M. [H] [M] a été engagé par la société Cogent Communications France, en qualité d'ingénieur commercial avant-vente, par contrat de travail à durée indéterminée du 3 janvier 2013.

Les relations contractuelles étaient régies par la convention collective des télécommunications.

M. [M] percevait une rémunération brute mensuelle de base de 5 000 euros, outre une rémunération variable.

L'effectif de la société était de plus de 10 salariés.

Par lettre du 15 juillet 2014, M. [M] a reçu un avertissement sanctionnant une altercation survenue avec une collègue commerciale le 20 mai 2014, alors qu'il lui avait été signalé à plusieurs reprises que son comportement à l'égard du service commercial n'était pas adapté.

Par lettre du 26 janvier 2015, M. [M] a été convoqué à un entretien préalable en vue d'un éventuel licenciement, fixé le 4 février 2015.

Il a été licencié par lettre du 10 février 2015 pour cause réelle et sérieuse dans les termes suivants:

« 

(')

Vous occupez, depuis le 3 Janvier 2012, le poste d'ingénieur des ventes en France en charge des demandes clients et des prospects qui vous sont adressées par l'équipe des ventes.
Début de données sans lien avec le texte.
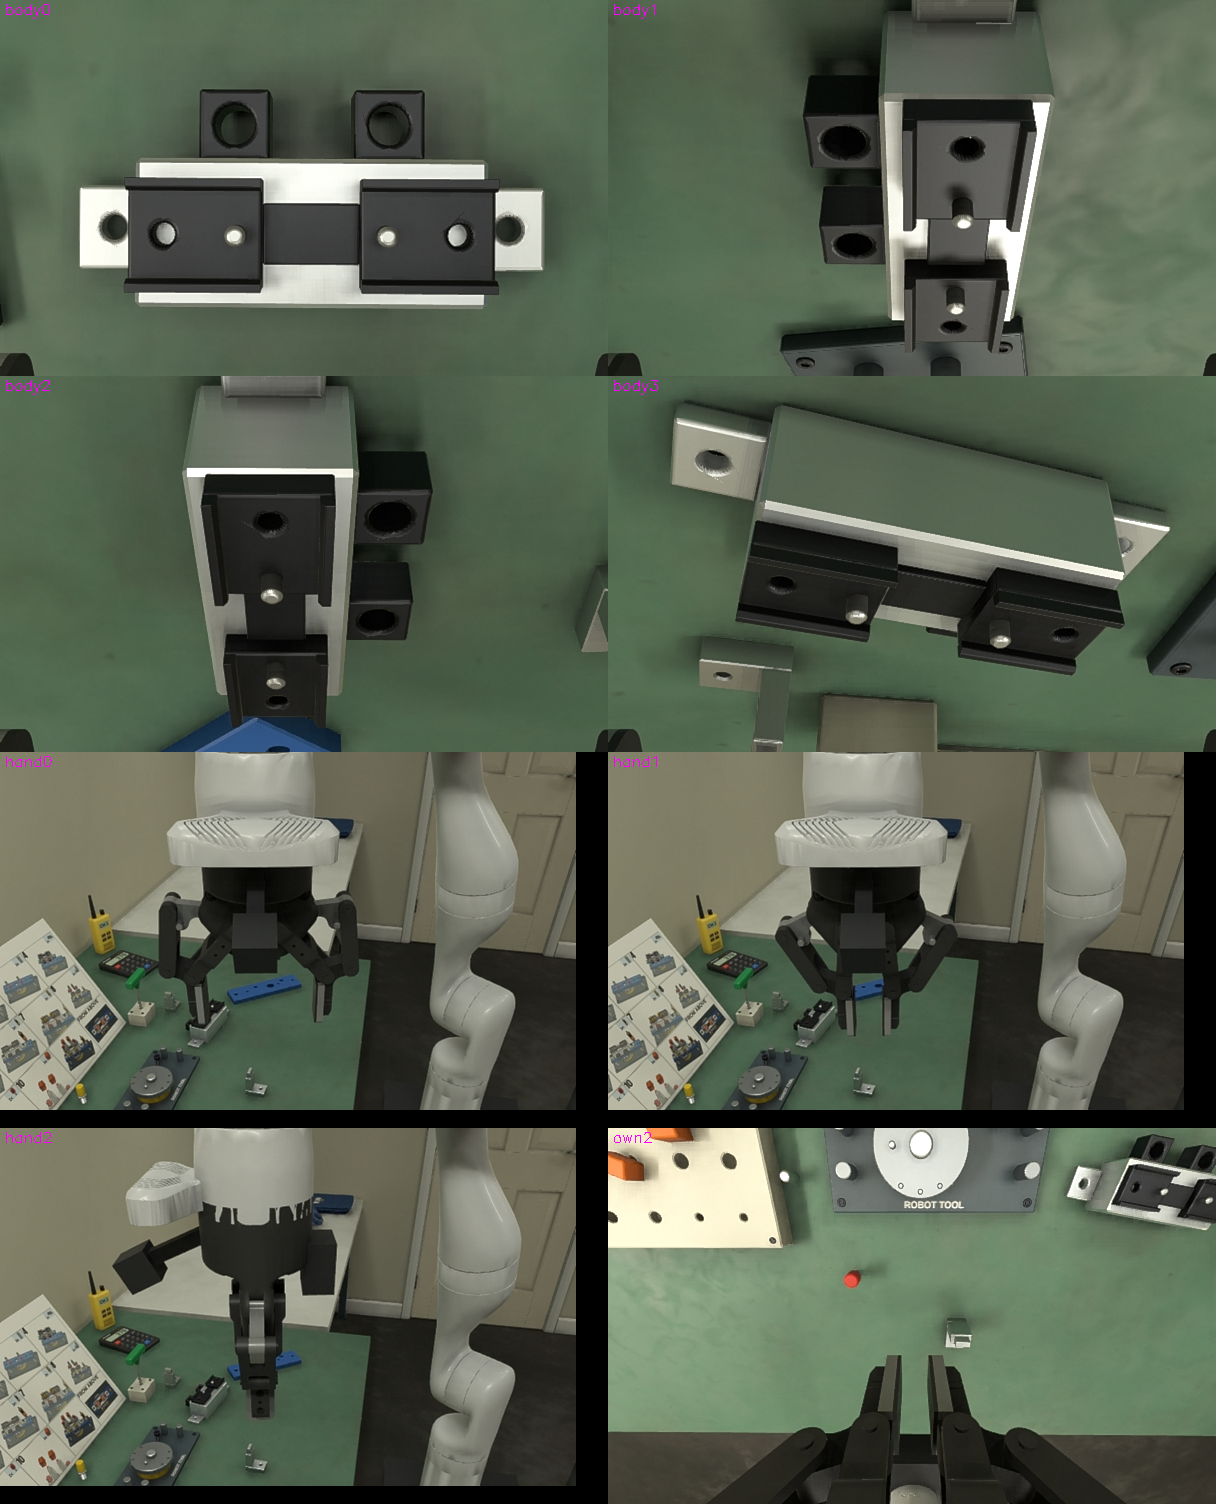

Dans le cadre de vos fonctions, vous devez travailler en étroite collaboration avec l'ensemble de l'équipe commerciale et votre supérieur hiérarchique direct, M. [P] [J].

Or, nous avons malheureusement constaté et déploré la persistance d'un comportement incompatible avec un travail d'équipe serein et ne nous permettant pas la poursuite de notre relation contractuelle.

Ainsi, chaque fois qu'une critique ou reproche est faite vous montrez le mépris et l'ennui, entrez dans des explications curieuses ou des excuses inappropriées.

Lorsqu'une demande explicite vous est adressée soit vous l'ignorer soit vous l'amoindrissez.

Votre comportement est tel que les commerciaux de l'équipe expriment les plus grandes difficultés à travailler avec vous.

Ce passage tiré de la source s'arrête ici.